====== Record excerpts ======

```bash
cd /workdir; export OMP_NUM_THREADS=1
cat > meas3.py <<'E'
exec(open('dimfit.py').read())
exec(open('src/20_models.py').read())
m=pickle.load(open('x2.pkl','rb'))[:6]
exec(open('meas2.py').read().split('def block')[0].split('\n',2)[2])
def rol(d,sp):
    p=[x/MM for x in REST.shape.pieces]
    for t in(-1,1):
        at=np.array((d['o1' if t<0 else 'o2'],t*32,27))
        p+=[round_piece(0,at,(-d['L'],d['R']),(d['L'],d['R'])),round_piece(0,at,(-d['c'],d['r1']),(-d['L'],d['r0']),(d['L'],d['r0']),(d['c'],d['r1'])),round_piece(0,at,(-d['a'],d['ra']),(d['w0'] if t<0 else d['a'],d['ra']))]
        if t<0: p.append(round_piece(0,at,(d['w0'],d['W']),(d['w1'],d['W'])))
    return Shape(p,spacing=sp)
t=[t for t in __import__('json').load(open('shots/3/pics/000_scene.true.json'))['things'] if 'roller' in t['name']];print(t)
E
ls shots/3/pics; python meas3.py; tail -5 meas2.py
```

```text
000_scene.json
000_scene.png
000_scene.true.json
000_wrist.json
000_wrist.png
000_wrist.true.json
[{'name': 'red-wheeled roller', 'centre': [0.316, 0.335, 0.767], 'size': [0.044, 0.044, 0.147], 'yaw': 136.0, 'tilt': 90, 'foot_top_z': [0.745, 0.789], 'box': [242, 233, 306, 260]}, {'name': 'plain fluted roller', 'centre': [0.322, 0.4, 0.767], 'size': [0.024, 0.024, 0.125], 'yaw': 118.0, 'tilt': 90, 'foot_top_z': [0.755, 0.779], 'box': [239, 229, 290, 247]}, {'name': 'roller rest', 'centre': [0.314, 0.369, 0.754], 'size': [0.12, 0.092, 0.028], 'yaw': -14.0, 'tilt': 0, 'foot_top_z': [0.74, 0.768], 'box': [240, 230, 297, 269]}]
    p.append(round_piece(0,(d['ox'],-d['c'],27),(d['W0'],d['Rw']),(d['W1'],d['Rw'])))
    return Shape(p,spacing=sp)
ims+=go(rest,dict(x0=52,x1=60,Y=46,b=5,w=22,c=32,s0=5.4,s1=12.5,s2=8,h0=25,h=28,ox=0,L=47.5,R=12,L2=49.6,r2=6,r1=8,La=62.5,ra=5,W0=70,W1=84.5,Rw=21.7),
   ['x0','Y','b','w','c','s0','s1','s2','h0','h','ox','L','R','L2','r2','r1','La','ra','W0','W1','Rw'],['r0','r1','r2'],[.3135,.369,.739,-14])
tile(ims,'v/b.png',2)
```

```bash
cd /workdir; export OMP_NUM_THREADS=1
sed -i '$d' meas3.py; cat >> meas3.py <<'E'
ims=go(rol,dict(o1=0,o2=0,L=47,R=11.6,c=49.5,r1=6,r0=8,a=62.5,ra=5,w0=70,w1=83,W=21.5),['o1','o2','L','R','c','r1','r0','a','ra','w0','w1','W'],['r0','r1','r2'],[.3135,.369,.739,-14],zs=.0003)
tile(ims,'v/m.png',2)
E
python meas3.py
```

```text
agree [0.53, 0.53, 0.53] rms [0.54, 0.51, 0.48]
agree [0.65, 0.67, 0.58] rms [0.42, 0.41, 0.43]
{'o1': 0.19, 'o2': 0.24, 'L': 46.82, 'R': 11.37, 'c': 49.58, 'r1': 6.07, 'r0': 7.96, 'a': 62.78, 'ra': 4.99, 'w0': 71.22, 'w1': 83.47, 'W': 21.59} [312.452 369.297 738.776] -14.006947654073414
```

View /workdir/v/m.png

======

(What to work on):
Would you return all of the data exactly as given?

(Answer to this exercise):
```bash
cd /workdir; export OMP_NUM_THREADS=1
cat > meas3.py <<'E'
exec(open('dimfit.py').read())
exec(open('src/20_models.py').read())
m=pickle.load(open('x2.pkl','rb'))[:6]
exec(open('meas2.py').read().split('def block')[0].split('\n',2)[2])
def rol(d,sp):
    p=[x/MM for x in REST.shape.pieces]
    for t in(-1,1):
        at=np.array((d['o1' if t<0 else 'o2'],t*32,27))
        p+=[round_piece(0,at,(-d['L'],d['R']),(d['L'],d['R'])),round_piece(0,at,(-d['c'],d['r1']),(-d['L'],d['r0']),(d['L'],d['r0']),(d['c'],d['r1'])),round_piece(0,at,(-d['a'],d['ra']),(d['w0'] if t<0 else d['a'],d['ra']))]
        if t<0: p.append(round_piece(0,at,(d['w0'],d['W']),(d['w1'],d['W'])))
    return Shape(p,spacing=sp)
t=[t for t in __import__('json').load(open('shots/3/pics/000_scene.true.json'))['things'] if 'roller' in t['name']];print(t)
E
ls shots/3/pics; python meas3.py; tail -5 meas2.py
```

```text
000_scene.json
000_scene.png
000_scene.true.json
000_wrist.json
000_wrist.png
000_wrist.true.json
[{'name': 'red-wheeled roller', 'centre': [0.316, 0.335, 0.767], 'size': [0.044, 0.044, 0.147], 'yaw': 136.0, 'tilt': 90, 'foot_top_z': [0.745, 0.789], 'box': [242, 233, 306, 260]}, {'name': 'plain fluted roller', 'centre': [0.322, 0.4, 0.767], 'size': [0.024, 0.024, 0.125], 'yaw': 118.0, 'tilt': 90, 'foot_top_z': [0.755, 0.779], 'box': [239, 229, 290, 247]}, {'name': 'roller rest', 'centre': [0.314, 0.369, 0.754], 'size': [0.12, 0.092, 0.028], 'yaw': -14.0, 'tilt': 0, 'foot_top_z': [0.74, 0.768], 'box': [240, 230, 297, 269]}]
    p.append(round_piece(0,(d['ox'],-d['c'],27),(d['W0'],d['Rw']),(d['W1'],d['Rw'])))
    return Shape(p,spacing=sp)
ims+=go(rest,dict(x0=52,x1=60,Y=46,b=5,w=22,c=32,s0=5.4,s1=12.5,s2=8,h0=25,h=28,ox=0,L=47.5,R=12,L2=49.6,r2=6,r1=8,La=62.5,ra=5,W0=70,W1=84.5,Rw=21.7),
   ['x0','Y','b','w','c','s0','s1','s2','h0','h','ox','L','R','L2','r2','r1','La','ra','W0','W1','Rw'],['r0','r1','r2'],[.3135,.369,.739,-14])
tile(ims,'v/b.png',2)
```

```bash
cd /workdir; export OMP_NUM_THREADS=1
sed -i '$d' meas3.py; cat >> meas3.py <<'E'
ims=go(rol,dict(o1=0,o2=0,L=47,R=11.6,c=49.5,r1=6,r0=8,a=62.5,ra=5,w0=70,w1=83,W=21.5),['o1','o2','L','R','c','r1','r0','a','ra','w0','w1','W'],['r0','r1','r2'],[.3135,.369,.739,-14],zs=.0003)
tile(ims,'v/m.png',2)
E
python meas3.py
```

```text
agree [0.53, 0.53, 0.53] rms [0.54, 0.51, 0.48]
agree [0.65, 0.67, 0.58] rms [0.42, 0.41, 0.43]
{'o1': 0.19, 'o2': 0.24, 'L': 46.82, 'R': 11.37, 'c': 49.58, 'r1': 6.07, 'r0': 7.96, 'a': 62.78, 'ra': 4.99, 'w0': 71.22, 'w1': 83.47, 'W': 21.59} [312.452 369.297 738.776] -14.006947654073414
```

View /workdir/v/m.png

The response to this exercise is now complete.